Throttling should be used as the last resort, for example, to extend the battery operation time despite a high system load. However, some systems do not run smoothly when they are throttled too much. Moreover, CPU throttling does not make sense if the CPU has little to do.

In SUSE Linux Enterprise these technologies are controlled by the powersave daemon. The configuration is explained in Section 28.5, The powersave Package.

28.3.3 ACPI Tools

The range of more or less comprehensive ACPI utilities includes tools that merely display information, like the battery charge level and the temperature (acpi, klaptopdaemon, wmacpimon, etc.), tools that facilitate the access to the structures in /proc/acpi or that assist in monitoring changes (akpi, acpiw, gtkacpiw), and tools for editing the ACPI tables in the BIOS (package pmtools).

28.3.4 Troubleshooting

There are two different types of problems. On one hand, the ACPI code of the kernel may contain bugs that were not detected in time. In this case, a solution will be made available for download. More often, however, the problems are caused by the BIOS. Sometimes, deviations from the ACPI specification are purposely integrated in the BIOS to circumvent errors in the ACPI implementation in other widespread operating systems. Hardware components that have serious errors in the ACPI implementation are recorded in a blacklist that prevents the Linux kernel from using ACPI for these components.
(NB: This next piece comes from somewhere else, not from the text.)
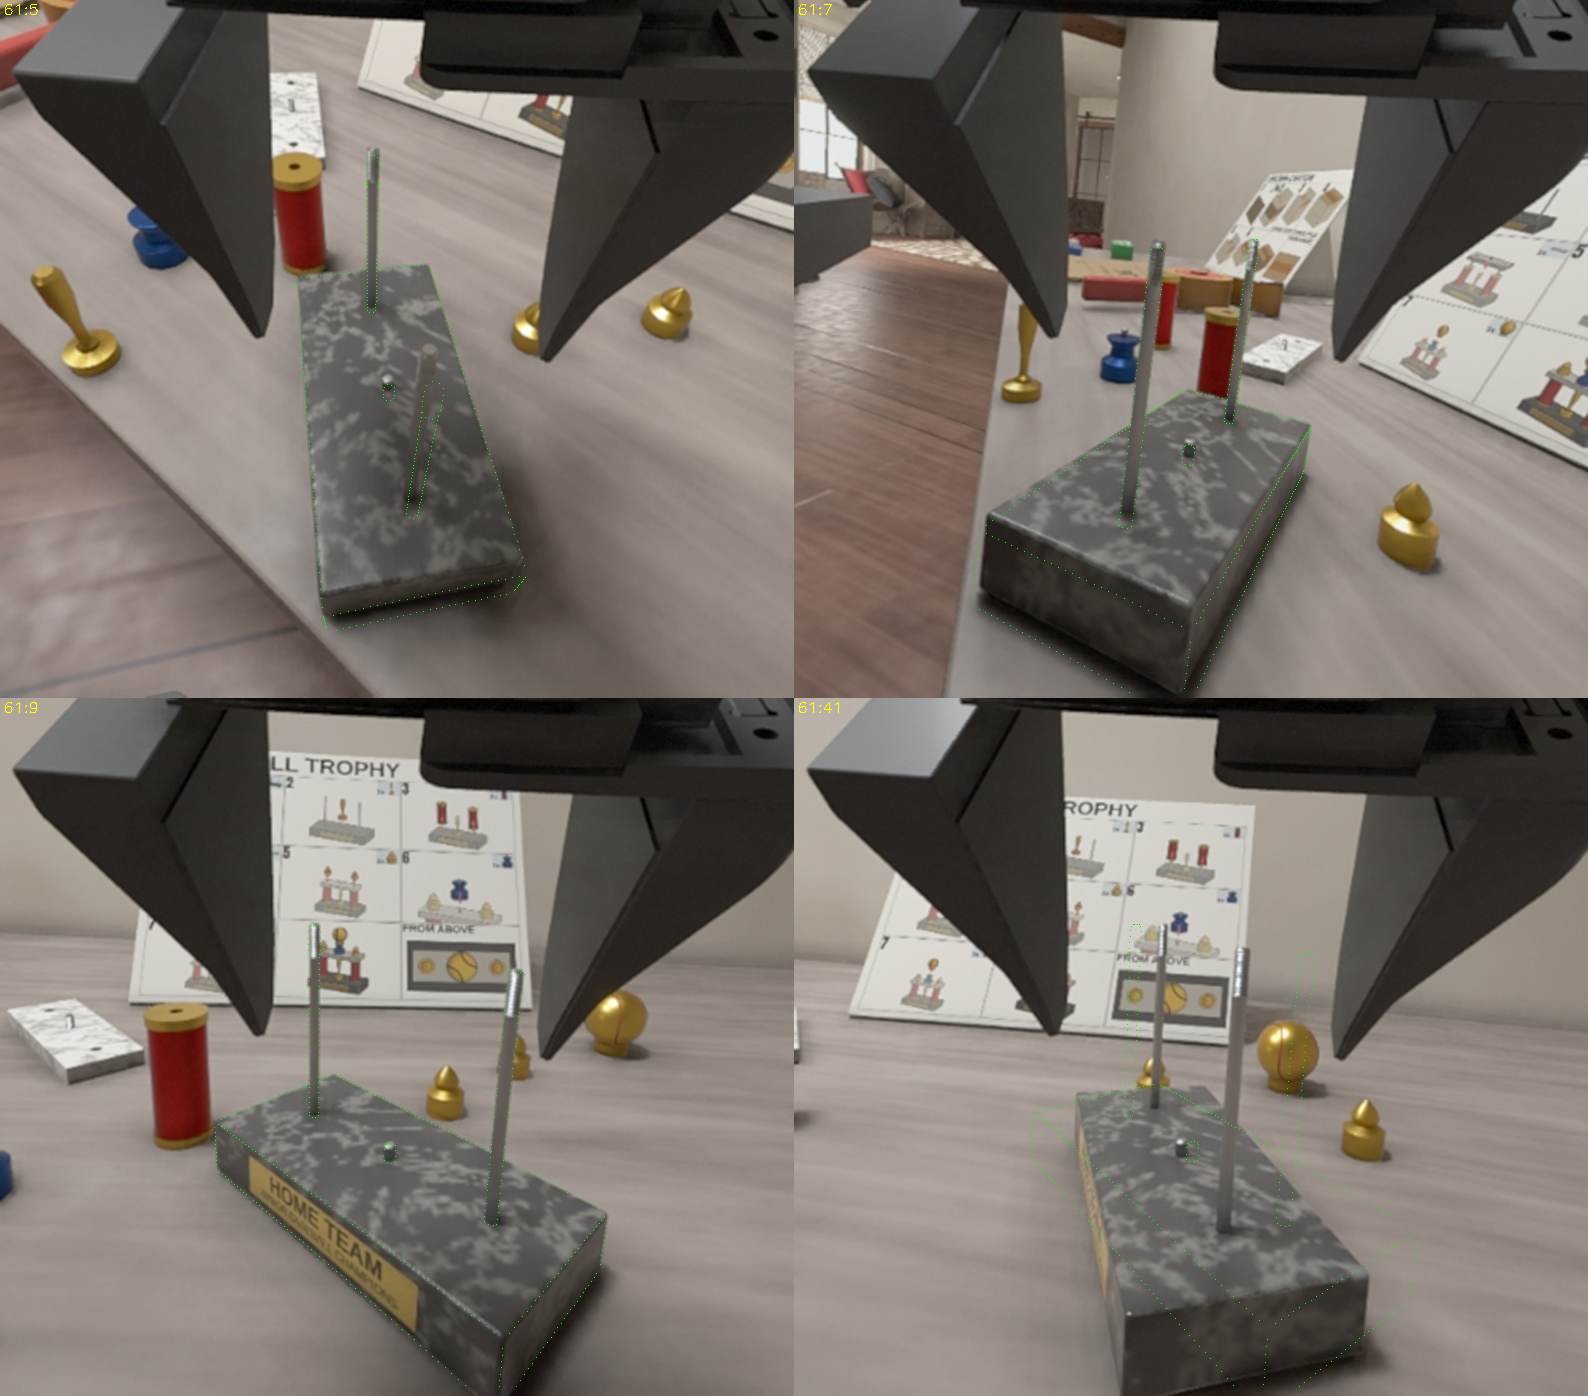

The first thing to do when problems are encountered is to update the BIOS. If the computer does not boot at all, one of the following boot parameters may be helpful:

pci=noacpi

Do not use ACPI for configuring the PCI devices.

acpi=ht

Only perform a simple resource configuration. Do not use ACPI for other purposes.

acpi=off

Disable ACPI.

WARNING: Problems Booting without ACPI

Some newer machines (especially SMP systems and AMD64 systems) need ACPI for configuring the hardware correctly. On these machines, disabling ACPI can cause problems.

Monitor the boot messages of the system with the command dmesg | grep -2i acpi (or all messages, because the problem may not be caused by ACPI) after booting. If an error occurs while parsing an ACPI table, the most important table—the DSDT—can be replaced with an improved version. In this case, the faulty DSDT of the BIOS is ignored. The procedure is described in Section 28.5.4, Troubleshooting.

In the kernel configuration, there is a switch for activating ACPI debug messages. If a kernel with ACPI debugging is compiled and installed, experts searching for an error can be supported with detailed information.

If you experience BIOS or hardware problems, it is always advisable to contact the manufacturers. Especially if they do not always provide assistance for Linux, they should be confronted with the problems. Manufacturers will only take the issue seriously if they realize that an adequate number of their customers use Linux.